Discussion in 'Retirement' started by yashin, Jul 8, 2020.

  1. yashin

    yashin New commenter

    Those of you who managed to retire early or normal retirement what advice would you give someone mid career about finances and how to ramp up their finances to get to a point when you can retire.

    I have a small TP and mid 40's
     
  2. diddydave

    diddydave Established commenter

    I made a page with my thoughts on this: https://edividers.co.uk/contemplating-retirement-my-path-and-other-notes#stepwhilstworking

    Everyone's circumstances are different but being able to give up work when I was 51 has been, so far, marvellous...however, the opportunity to do this has a lot to do with my circumstances rather than any shrewd financial planning. (I.e. No children, a partner whose income was equal or better than my own, both of us having multiple income streams outside of teaching - she's an author and I created a couple of businesses over the years selling first interactive white boards and now exam divider screens, add in marking exam papers and you can see I may not be typical).
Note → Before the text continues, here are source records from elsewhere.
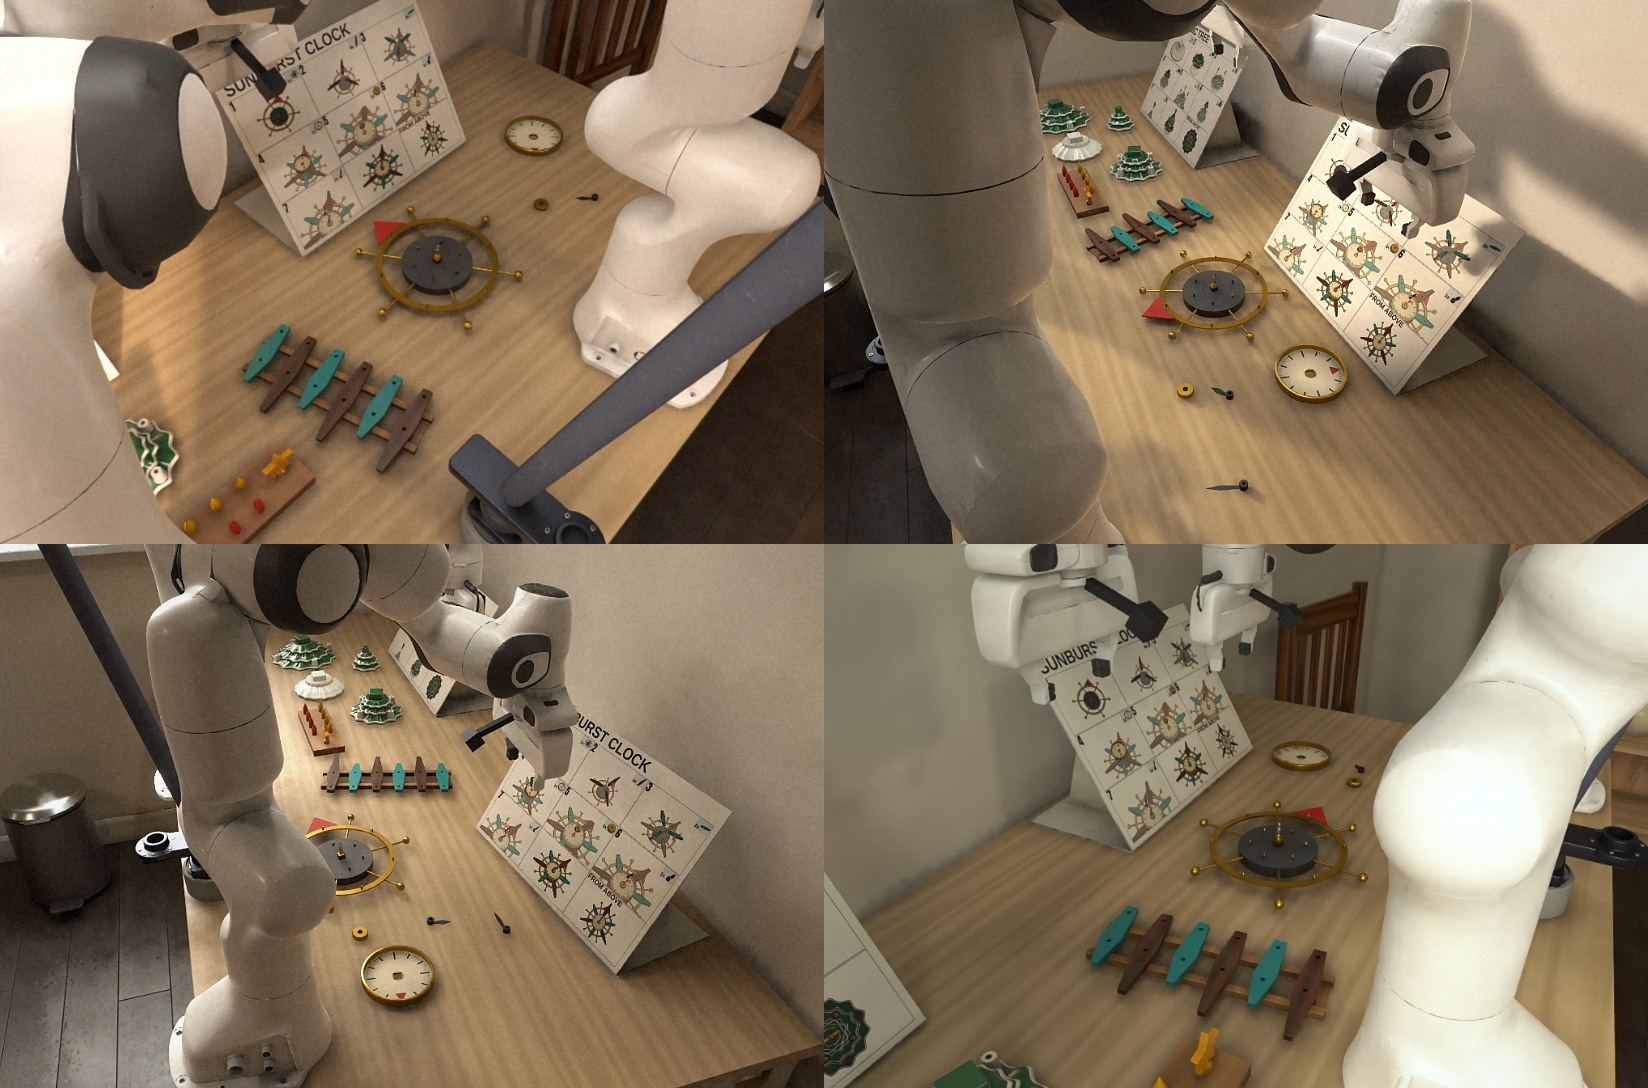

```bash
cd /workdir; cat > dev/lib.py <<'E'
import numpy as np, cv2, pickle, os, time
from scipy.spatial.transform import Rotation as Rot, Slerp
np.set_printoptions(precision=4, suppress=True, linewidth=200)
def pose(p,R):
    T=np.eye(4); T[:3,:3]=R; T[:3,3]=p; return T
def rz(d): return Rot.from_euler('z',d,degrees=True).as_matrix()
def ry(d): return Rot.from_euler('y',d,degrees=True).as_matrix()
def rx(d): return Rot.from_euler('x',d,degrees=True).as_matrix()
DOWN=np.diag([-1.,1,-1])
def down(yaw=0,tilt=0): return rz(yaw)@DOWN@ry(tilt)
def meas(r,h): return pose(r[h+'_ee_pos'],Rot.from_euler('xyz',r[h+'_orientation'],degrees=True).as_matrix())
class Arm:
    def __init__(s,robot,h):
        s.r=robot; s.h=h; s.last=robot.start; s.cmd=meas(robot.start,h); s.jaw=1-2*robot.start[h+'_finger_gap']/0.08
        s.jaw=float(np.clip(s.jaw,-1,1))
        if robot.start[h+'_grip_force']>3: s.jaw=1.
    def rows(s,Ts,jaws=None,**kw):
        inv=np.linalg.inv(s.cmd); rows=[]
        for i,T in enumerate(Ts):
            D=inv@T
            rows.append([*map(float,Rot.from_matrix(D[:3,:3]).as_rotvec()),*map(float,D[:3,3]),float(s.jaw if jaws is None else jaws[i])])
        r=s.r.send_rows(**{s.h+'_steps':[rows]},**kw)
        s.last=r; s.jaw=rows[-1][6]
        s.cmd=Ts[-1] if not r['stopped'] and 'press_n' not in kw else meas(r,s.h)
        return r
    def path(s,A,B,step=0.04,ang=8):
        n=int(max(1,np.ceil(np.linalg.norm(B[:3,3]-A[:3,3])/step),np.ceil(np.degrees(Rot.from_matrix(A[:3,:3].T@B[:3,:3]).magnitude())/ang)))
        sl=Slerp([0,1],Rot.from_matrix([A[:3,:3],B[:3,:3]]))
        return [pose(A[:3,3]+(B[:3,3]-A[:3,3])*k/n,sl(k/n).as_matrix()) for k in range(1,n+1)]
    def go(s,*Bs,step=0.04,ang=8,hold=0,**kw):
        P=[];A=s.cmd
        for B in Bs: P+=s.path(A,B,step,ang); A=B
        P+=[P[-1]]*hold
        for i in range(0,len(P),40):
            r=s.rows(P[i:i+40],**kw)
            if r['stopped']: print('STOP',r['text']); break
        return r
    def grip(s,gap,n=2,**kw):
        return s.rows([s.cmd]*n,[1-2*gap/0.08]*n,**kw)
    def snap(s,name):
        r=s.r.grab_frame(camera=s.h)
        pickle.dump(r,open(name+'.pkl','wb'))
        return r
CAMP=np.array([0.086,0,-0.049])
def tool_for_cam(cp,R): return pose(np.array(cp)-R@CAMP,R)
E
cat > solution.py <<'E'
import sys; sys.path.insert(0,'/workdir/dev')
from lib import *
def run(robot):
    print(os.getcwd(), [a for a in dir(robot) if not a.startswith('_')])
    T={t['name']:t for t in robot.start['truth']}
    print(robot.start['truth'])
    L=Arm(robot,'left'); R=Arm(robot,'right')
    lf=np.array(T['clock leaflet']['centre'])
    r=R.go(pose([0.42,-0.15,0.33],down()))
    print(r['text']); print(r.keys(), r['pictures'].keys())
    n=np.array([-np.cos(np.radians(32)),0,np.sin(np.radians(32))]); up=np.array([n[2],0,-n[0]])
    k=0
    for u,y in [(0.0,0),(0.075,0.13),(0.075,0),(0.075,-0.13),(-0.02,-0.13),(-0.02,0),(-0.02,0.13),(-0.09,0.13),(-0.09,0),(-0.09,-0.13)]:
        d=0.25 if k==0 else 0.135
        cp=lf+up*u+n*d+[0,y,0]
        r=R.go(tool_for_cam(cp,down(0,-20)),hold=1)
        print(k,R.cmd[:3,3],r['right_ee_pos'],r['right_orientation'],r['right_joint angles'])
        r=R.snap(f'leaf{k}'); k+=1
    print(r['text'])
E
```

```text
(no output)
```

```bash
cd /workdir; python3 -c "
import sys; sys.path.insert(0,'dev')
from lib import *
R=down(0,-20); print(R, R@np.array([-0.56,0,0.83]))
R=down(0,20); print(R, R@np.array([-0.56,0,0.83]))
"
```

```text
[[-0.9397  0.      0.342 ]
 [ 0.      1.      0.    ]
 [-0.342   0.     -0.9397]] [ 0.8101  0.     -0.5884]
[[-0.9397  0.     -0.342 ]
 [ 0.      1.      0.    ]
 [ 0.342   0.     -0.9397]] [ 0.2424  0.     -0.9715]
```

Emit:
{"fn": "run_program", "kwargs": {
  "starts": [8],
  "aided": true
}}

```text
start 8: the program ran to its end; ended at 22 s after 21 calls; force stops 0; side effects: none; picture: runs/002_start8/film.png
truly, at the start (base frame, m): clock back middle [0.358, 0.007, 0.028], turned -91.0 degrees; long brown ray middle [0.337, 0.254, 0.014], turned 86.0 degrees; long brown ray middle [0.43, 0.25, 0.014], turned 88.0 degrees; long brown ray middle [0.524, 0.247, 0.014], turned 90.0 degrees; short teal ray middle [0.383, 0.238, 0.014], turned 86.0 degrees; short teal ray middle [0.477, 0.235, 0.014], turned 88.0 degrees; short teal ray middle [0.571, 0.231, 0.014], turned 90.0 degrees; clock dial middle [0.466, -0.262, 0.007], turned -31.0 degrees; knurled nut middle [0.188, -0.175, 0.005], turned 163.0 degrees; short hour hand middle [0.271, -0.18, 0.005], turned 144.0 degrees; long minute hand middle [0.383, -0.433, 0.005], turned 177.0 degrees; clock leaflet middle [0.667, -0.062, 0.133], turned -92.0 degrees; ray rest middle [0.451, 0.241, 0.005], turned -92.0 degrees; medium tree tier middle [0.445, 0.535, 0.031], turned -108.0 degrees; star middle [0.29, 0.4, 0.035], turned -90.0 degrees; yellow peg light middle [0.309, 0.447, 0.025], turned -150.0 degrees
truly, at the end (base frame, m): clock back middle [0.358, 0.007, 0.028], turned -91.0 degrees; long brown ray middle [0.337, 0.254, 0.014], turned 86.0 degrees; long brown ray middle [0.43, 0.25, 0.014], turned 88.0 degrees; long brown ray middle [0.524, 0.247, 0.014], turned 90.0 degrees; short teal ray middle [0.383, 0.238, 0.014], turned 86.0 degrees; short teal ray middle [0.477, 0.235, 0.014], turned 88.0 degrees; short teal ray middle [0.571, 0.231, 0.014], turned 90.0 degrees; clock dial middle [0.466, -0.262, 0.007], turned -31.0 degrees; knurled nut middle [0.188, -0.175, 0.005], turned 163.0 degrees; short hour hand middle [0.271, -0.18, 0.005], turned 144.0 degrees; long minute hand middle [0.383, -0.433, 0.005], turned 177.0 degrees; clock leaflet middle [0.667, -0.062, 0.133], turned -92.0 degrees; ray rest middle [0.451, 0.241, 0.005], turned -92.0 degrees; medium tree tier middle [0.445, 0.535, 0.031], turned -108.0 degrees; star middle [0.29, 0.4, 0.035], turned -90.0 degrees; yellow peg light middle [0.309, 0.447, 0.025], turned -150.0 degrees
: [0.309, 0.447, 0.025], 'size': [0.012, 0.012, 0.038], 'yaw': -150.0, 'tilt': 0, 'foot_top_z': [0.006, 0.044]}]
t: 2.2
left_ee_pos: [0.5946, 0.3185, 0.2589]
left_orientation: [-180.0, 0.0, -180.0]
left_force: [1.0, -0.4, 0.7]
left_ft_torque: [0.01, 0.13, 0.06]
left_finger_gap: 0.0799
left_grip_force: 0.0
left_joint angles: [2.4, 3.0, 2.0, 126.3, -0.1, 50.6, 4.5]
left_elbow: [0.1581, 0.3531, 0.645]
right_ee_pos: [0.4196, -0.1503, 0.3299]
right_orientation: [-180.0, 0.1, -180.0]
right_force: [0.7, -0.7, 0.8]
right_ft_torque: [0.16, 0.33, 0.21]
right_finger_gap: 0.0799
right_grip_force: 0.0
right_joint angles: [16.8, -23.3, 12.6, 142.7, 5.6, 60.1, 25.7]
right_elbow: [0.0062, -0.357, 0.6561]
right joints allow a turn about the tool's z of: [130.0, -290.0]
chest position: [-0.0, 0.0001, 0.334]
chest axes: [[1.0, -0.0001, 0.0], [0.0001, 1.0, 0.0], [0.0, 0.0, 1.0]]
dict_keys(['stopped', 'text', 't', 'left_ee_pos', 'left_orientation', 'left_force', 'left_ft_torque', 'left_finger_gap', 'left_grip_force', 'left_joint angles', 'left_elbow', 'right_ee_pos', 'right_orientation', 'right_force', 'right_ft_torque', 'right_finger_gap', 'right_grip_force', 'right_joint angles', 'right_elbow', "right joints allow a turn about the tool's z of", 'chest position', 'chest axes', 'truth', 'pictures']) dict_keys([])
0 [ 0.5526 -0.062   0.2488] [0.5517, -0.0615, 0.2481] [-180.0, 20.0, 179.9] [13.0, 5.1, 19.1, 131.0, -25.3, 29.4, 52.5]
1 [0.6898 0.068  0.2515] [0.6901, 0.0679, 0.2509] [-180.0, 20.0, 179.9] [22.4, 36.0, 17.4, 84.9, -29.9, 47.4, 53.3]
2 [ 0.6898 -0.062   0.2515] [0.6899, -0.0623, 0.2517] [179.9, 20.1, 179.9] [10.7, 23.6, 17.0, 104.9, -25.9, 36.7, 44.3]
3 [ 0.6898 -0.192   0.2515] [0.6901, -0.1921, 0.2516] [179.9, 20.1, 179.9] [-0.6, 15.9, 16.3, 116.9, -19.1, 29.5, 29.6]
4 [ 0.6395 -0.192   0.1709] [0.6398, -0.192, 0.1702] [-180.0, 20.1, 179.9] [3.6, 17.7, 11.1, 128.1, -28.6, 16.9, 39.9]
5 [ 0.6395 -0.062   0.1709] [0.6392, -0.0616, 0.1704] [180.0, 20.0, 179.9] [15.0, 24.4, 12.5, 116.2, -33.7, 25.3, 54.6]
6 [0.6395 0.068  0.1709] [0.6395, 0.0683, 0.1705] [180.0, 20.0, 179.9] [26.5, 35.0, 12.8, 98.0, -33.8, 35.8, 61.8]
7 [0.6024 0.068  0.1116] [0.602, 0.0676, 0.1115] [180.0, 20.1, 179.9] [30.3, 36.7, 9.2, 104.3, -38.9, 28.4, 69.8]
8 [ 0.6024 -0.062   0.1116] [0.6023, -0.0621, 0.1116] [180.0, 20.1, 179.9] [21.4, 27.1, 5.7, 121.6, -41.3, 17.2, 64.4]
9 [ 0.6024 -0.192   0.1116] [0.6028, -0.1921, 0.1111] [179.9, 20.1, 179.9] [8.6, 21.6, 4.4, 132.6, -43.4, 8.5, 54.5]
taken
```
    That said once we started to seriously look at whether she could give up work, prompted by the illness of her parents who she wanted to be able to look after, it was surprising (to us) how little we actually needed to live on. Looking back paying off the mortgage was a massive saving, having one that we could overpay on made a difference in that every time we got a pay rise we added that (or most of it) to the mortgage payments - and at a time when we were doing budgets where we had to decide whether or not we could afford an extra can of baked beans that took some discipline. Once the mortgage was paid off we then put what would have been the mortgage payments into a private pension to run alongside the TP - this was at a time when we were both in the 40% tax bracket so it made the most sense. By doing this we never got used to having the money which meant that the savings just grew - and we couldn't raid the pension fund as it was locked away until we reached 55.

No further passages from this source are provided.